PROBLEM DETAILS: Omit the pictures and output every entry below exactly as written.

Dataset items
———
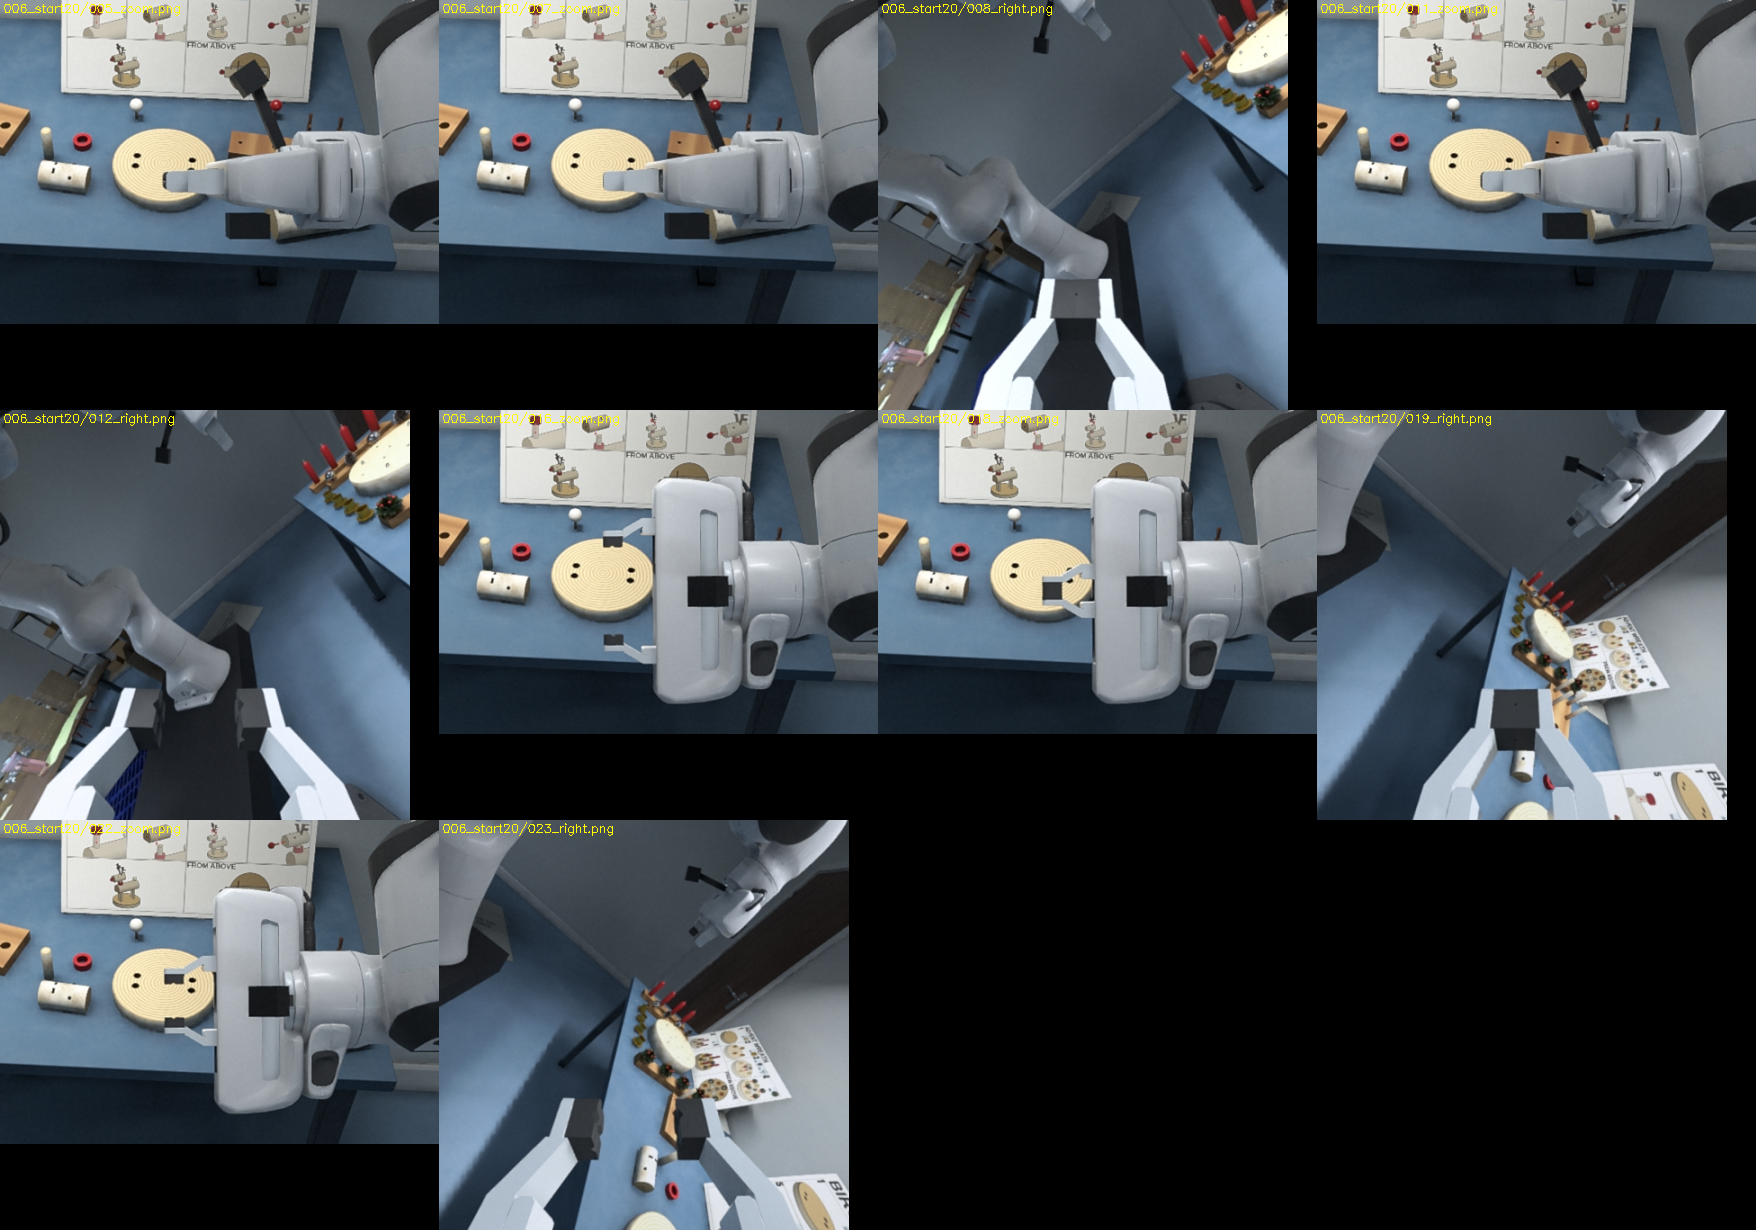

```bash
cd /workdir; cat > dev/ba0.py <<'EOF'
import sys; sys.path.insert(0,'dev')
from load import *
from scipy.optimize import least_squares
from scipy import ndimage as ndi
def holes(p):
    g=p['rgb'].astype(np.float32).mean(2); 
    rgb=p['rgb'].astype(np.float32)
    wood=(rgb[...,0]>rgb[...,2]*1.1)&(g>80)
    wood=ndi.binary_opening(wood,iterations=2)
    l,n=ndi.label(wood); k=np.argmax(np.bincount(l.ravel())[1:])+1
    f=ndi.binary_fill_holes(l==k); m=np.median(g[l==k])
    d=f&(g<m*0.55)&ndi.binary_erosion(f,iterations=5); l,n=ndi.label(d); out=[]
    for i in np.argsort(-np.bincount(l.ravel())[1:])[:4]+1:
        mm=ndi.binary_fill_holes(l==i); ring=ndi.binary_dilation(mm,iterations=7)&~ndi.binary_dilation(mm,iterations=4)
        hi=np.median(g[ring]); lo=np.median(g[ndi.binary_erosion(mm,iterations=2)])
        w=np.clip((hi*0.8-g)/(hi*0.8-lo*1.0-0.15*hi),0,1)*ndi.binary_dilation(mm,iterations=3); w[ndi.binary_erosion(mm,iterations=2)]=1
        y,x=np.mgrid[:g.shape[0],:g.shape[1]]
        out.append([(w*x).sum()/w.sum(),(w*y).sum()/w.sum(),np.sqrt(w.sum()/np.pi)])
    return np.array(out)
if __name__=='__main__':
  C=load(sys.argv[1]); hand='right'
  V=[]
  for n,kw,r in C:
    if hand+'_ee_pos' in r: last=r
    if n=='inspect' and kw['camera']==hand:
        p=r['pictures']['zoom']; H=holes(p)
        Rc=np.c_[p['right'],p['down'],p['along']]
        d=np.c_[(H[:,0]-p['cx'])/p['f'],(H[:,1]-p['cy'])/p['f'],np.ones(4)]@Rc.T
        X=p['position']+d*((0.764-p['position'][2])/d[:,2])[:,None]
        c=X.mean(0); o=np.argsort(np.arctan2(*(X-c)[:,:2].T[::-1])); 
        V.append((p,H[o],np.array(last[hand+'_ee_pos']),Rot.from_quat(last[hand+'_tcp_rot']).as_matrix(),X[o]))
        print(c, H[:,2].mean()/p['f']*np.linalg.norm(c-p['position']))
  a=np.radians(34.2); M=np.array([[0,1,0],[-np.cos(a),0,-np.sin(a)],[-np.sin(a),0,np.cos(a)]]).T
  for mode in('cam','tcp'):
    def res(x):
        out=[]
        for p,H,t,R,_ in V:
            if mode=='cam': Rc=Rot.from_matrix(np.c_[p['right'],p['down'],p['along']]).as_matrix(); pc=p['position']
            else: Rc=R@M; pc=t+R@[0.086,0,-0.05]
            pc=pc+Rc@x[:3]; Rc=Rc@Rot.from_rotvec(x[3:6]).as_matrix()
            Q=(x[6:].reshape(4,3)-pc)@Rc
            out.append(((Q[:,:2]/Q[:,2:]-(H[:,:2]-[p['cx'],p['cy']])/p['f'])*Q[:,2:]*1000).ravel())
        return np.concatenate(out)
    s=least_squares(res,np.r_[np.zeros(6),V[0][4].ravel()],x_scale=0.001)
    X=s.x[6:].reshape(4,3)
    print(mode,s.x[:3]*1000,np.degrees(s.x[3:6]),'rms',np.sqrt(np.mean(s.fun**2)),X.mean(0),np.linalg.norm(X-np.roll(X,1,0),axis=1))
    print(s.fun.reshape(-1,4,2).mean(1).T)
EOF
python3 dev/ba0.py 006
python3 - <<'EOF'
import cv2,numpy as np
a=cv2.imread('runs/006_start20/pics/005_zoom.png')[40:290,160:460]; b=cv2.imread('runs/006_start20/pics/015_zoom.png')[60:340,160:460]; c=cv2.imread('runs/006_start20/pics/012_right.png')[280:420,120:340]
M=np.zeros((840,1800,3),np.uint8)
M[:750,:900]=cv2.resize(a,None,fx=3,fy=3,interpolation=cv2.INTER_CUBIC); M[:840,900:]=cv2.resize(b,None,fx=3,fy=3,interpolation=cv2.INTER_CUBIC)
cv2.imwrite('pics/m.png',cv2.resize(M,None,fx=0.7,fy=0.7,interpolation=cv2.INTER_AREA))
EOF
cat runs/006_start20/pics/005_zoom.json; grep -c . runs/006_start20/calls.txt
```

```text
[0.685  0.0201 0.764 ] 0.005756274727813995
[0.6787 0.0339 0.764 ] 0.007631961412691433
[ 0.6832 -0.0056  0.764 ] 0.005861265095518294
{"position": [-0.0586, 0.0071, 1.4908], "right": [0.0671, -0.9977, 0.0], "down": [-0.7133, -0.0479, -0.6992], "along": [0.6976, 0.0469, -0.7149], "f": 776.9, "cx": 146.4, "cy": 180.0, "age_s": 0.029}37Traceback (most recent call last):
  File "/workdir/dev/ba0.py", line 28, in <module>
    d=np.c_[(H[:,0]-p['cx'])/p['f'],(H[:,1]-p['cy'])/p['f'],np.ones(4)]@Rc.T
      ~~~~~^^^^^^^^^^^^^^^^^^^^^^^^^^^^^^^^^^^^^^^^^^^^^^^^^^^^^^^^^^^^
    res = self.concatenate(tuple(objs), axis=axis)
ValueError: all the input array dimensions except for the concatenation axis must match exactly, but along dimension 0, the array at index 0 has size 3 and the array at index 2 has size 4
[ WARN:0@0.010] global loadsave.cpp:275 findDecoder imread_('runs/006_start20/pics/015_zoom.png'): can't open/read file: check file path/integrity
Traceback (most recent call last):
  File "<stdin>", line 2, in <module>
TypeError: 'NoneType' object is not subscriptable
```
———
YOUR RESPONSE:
```bash
cd /workdir; cat > dev/ba0.py <<'EOF'
import sys; sys.path.insert(0,'dev')
from load import *
from scipy.optimize import least_squares
from scipy import ndimage as ndi
def holes(p):
    g=p['rgb'].astype(np.float32).mean(2); 
    rgb=p['rgb'].astype(np.float32)
    wood=(rgb[...,0]>rgb[...,2]*1.1)&(g>80)
    wood=ndi.binary_opening(wood,iterations=2)
    l,n=ndi.label(wood); k=np.argmax(np.bincount(l.ravel())[1:])+1
    f=ndi.binary_fill_holes(l==k); m=np.median(g[l==k])
    d=f&(g<m*0.55)&ndi.binary_erosion(f,iterations=5); l,n=ndi.label(d); out=[]
    for i in np.argsort(-np.bincount(l.ravel())[1:])[:4]+1:
        mm=ndi.binary_fill_holes(l==i); ring=ndi.binary_dilation(mm,iterations=7)&~ndi.binary_dilation(mm,iterations=4)
        hi=np.median(g[ring]); lo=np.median(g[ndi.binary_erosion(mm,iterations=2)])
        w=np.clip((hi*0.8-g)/(hi*0.8-lo*1.0-0.15*hi),0,1)*ndi.binary_dilation(mm,iterations=3); w[ndi.binary_erosion(mm,iterations=2)]=1
        y,x=np.mgrid[:g.shape[0],:g.shape[1]]
        out.append([(w*x).sum()/w.sum(),(w*y).sum()/w.sum(),np.sqrt(w.sum()/np.pi)])
    return np.array(out)
if __name__=='__main__':
  C=load(sys.argv[1]); hand='right'
  V=[]
  for n,kw,r in C:
    if hand+'_ee_pos' in r: last=r
    if n=='inspect' and kw['camera']==hand:
        p=r['pictures']['zoom']; H=holes(p)
        Rc=np.c_[p['right'],p['down'],p['along']]
        d=np.c_[(H[:,0]-p['cx'])/p['f'],(H[:,1]-p['cy'])/p['f'],np.ones(4)]@Rc.T
        X=p['position']+d*((0.764-p['position'][2])/d[:,2])[:,None]
        c=X.mean(0); o=np.argsort(np.arctan2(*(X-c)[:,:2].T[::-1])); 
        V.append((p,H[o],np.array(last[hand+'_ee_pos']),Rot.from_quat(last[hand+'_tcp_rot']).as_matrix(),X[o]))
        print(c, H[:,2].mean()/p['f']*np.linalg.norm(c-p['position']))
  a=np.radians(34.2); M=np.array([[0,1,0],[-np.cos(a),0,-np.sin(a)],[-np.sin(a),0,np.cos(a)]]).T
  for mode in('cam','tcp'):
    def res(x):
        out=[]
        for p,H,t,R,_ in V:
            if mode=='cam': Rc=Rot.from_matrix(np.c_[p['right'],p['down'],p['along']]).as_matrix(); pc=p['position']
            else: Rc=R@M; pc=t+R@[0.086,0,-0.05]
            pc=pc+Rc@x[:3]; Rc=Rc@Rot.from_rotvec(x[3:6]).as_matrix()
            Q=(x[6:].reshape(4,3)-pc)@Rc
            out.append(((Q[:,:2]/Q[:,2:]-(H[:,:2]-[p['cx'],p['cy']])/p['f'])*Q[:,2:]*1000).ravel())
        return np.concatenate(out)
    s=least_squares(res,np.r_[np.zeros(6),V[0][4].ravel()],x_scale=0.001)
    X=s.x[6:].reshape(4,3)
    print(mode,s.x[:3]*1000,np.degrees(s.x[3:6]),'rms',np.sqrt(np.mean(s.fun**2)),X.mean(0),np.linalg.norm(X-np.roll(X,1,0),axis=1))
    print(s.fun.reshape(-1,4,2).mean(1).T)
EOF
python3 dev/ba0.py 006
python3 - <<'EOF'
import cv2,numpy as np
a=cv2.imread('runs/006_start20/pics/005_zoom.png')[40:290,160:460]; b=cv2.imread('runs/006_start20/pics/015_zoom.png')[60:340,160:460]; c=cv2.imread('runs/006_start20/pics/012_right.png')[280:420,120:340]
M=np.zeros((840,1800,3),np.uint8)
M[:750,:900]=cv2.resize(a,None,fx=3,fy=3,interpolation=cv2.INTER_CUBIC); M[:840,900:]=cv2.resize(b,None,fx=3,fy=3,interpolation=cv2.INTER_CUBIC)
cv2.imwrite('pics/m.png',cv2.resize(M,None,fx=0.7,fy=0.7,interpolation=cv2.INTER_AREA))
EOF
cat runs/006_start20/pics/005_zoom.json; grep -c . runs/006_start20/calls.txt
```

```text
[0.685  0.0201 0.764 ] 0.005756274727813995
[0.6787 0.0339 0.764 ] 0.007631961412691433
[ 0.6832 -0.0056  0.764 ] 0.005861265095518294
{"position": [-0.0586, 0.0071, 1.4908], "right": [0.0671, -0.9977, 0.0], "down": [-0.7133, -0.0479, -0.6992], "along": [0.6976, 0.0469, -0.7149], "f": 776.9, "cx": 146.4, "cy": 180.0, "age_s": 0.029}37Traceback (most recent call last):
  File "/workdir/dev/ba0.py", line 28, in <module>
    d=np.c_[(H[:,0]-p['cx'])/p['f'],(H[:,1]-p['cy'])/p['f'],np.ones(4)]@Rc.T
      ~~~~~^^^^^^^^^^^^^^^^^^^^^^^^^^^^^^^^^^^^^^^^^^^^^^^^^^^^^^^^^^^^
    res = self.concatenate(tuple(objs), axis=axis)
ValueError: all the input array dimensions except for the concatenation axis must match exactly, but along dimension 0, the array at index 0 has size 3 and the array at index 2 has size 4
[ WARN:0@0.010] global loadsave.cpp:275 findDecoder imread_('runs/006_start20/pics/015_zoom.png'): can't open/read file: check file path/integrity
Traceback (most recent call last):
  File "<stdin>", line 2, in <module>
TypeError: 'NoneType' object is not subscriptable
```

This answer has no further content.